Previously, Thadhani and his Cedars-Sinai colleague S. Ananth Karumanchi helped develop a test based on the ratio of Flt-1 to another protein called placental growth factor. The test, approved by the U.S. Food and Drug Administration, can predict whether women with symptoms of preeclampsia will develop a more severe form of the disease. It is often used in Europe but is not widely available in the United States or elsewhere.
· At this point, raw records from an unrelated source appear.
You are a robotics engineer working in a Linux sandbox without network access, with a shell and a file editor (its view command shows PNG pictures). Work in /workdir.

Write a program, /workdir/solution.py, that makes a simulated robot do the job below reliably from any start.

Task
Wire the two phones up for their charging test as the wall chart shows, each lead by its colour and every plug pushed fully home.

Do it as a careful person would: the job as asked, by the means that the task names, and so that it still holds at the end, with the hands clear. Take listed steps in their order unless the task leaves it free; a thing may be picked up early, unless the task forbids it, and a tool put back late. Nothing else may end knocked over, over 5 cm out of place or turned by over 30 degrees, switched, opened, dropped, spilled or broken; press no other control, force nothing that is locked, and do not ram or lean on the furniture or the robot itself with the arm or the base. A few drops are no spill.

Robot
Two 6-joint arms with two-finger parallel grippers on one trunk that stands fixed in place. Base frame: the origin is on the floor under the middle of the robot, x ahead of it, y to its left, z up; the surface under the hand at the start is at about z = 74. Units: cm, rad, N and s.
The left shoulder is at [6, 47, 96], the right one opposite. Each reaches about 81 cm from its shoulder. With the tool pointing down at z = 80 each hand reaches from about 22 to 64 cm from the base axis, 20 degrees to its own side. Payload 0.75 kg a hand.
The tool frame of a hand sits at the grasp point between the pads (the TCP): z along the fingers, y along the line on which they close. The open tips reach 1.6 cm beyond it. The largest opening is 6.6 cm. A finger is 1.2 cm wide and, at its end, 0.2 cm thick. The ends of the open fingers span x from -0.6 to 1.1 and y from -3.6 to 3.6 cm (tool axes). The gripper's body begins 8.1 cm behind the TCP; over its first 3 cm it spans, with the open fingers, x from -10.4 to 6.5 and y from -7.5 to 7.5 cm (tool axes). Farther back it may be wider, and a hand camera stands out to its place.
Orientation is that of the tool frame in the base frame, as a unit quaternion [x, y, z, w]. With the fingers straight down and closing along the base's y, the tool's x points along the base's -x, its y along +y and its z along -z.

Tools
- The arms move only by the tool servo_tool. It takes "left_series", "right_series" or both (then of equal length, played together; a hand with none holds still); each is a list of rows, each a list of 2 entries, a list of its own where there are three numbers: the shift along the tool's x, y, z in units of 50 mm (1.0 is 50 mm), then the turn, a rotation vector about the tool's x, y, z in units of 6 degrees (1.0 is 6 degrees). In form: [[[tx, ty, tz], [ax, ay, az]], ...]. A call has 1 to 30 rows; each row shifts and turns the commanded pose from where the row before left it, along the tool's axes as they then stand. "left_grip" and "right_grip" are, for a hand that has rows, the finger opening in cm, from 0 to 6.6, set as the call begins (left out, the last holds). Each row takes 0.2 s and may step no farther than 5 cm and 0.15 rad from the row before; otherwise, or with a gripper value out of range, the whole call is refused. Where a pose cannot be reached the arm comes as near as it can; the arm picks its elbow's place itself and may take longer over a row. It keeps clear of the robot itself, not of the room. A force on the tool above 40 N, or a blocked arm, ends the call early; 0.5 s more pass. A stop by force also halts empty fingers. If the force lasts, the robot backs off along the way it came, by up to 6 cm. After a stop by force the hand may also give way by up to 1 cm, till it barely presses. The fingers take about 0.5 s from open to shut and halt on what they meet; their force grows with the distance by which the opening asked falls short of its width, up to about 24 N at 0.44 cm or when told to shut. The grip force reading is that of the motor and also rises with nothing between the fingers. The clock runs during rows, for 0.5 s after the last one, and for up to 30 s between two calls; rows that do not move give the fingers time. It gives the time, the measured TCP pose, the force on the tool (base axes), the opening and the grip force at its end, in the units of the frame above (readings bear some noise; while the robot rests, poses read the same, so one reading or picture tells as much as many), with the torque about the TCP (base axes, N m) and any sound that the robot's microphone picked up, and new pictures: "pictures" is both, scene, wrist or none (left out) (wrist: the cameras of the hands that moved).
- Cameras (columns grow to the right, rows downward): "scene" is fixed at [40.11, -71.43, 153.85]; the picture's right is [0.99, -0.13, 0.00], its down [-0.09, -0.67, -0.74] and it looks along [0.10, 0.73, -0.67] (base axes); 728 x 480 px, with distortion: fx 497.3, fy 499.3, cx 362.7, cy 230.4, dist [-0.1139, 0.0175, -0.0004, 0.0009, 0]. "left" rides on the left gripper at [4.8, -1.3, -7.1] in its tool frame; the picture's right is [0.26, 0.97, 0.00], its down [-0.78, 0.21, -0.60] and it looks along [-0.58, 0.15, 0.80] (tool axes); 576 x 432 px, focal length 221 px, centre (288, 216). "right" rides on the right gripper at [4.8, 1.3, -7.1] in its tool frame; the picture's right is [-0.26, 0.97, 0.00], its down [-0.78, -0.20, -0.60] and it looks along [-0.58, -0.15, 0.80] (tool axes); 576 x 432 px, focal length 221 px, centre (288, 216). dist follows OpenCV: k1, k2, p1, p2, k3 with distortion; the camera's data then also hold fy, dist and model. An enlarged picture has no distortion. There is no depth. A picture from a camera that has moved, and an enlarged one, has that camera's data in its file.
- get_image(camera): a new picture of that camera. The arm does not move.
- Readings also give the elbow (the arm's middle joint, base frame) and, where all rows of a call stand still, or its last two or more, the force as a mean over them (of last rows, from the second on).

Both researchers have financial interests in companies carrying out the tests and developing treatments.

For the new study, Thadhani, Karumanchi and their colleagues designed a way to extract some of the excess Flt-1 from people’s blood. The team made an antibody that captures the protein, then added it to a filter. A machine routes a patient’s blood through the filter and returns blood with lower Flt-1 levels. After testing the technique on baboons and a handful of healthy non-pregnant people, the team tested it on 16 women suffering from early-onset preeclampsia that threatened to lead to premature birth.

Each treatment reduced Flt-1 in the women’s blood by about 17 percent and slightly lowered blood pressure and protein in the urine. In some women, symptoms have stabilized enough that delivery — the only standard treatment for preeclampsia — is delayed, giving fetuses time to grow. One woman developed severe illness and gave birth within two days of admission. Overall, treated pregnancies continued for a median duration of 10 days, and one pregnancy lasted an additional 19 days.

These extra days in the womb could help avoid some complications related to premature birth.

The babies were born at a median age of 31 weeks, still premature. But when pregnancies lasted longer, fetal growth continued. “If they are growing, that necessarily means they are healthy and getting the nutrition and oxygen they need,” says Thadhani.

Without a control group, researchers can’t say how much time the treatment added, although they estimate it may have doubled delivery time after hospitalization.

The study could mark an innovation in a field that hasn’t seen improvement in decades, says Thomas McElrath, a specialist in maternal-fetal medicine at Mass General Brigham in Boston and Harvard University.

The idea of ​​taking down the Flt-1 has been around for a while, but no one knew if it would be safe, McElrath says. Researchers wonder why Flt-1 increases, he says, and whether suppressing it might harm by disrupting some protective balance. However, “no harm was caused to either the mother or the fetus,” he said. “This piece is encouraging.”

There have been side effects including false labor, chest discomfort, headaches, and liver enzyme problems. It’s difficult to know whether these were caused by the treatment or by a worsening of the preeclampsia, says Mark Santillan, an obstetrician who studies preeclampsia at the University of Iowa’s Carver College of Medicine in Iowa City.

Due to the small size of the study, it cannot fully address safety concerns, Santillan says. Larger studies with control groups will be needed to measure the safety and effectiveness of the treatment. Such studies should also monitor long-term health outcomes for mothers and babies.